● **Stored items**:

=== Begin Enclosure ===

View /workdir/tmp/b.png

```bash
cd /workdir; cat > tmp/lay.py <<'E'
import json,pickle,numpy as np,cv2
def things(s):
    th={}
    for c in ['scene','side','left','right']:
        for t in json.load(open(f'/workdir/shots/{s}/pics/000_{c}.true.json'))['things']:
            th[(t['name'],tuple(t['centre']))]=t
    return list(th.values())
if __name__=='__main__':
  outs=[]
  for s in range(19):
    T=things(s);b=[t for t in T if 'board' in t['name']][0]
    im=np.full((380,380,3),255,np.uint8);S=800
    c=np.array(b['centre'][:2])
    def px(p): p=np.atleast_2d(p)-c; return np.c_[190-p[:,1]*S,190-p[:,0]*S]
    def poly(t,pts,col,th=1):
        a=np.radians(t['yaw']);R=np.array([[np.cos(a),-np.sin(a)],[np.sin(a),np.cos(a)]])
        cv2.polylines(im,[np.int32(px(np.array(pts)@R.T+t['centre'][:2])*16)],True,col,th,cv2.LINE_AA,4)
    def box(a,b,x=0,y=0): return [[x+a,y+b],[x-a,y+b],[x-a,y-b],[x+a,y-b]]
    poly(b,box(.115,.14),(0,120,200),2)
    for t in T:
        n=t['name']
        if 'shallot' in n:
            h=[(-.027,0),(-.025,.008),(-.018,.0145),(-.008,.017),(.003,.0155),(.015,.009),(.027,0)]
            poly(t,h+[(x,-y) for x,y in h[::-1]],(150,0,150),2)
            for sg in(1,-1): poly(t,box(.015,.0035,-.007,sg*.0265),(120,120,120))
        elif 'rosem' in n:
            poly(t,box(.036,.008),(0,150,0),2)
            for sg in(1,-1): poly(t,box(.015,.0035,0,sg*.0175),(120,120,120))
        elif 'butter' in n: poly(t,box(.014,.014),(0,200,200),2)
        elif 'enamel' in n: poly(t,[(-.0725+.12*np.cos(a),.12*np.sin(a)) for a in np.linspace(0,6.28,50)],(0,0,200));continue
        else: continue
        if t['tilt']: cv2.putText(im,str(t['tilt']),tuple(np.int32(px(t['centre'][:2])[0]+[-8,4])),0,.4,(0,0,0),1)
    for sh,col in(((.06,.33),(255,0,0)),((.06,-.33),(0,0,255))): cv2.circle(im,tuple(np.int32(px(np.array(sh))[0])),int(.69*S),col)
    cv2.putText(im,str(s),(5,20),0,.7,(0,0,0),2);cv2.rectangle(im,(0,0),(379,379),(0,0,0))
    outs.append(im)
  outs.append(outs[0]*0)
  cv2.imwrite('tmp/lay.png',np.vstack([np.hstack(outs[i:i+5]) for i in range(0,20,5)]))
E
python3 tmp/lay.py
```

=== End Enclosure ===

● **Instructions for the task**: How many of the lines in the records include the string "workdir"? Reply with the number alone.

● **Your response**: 3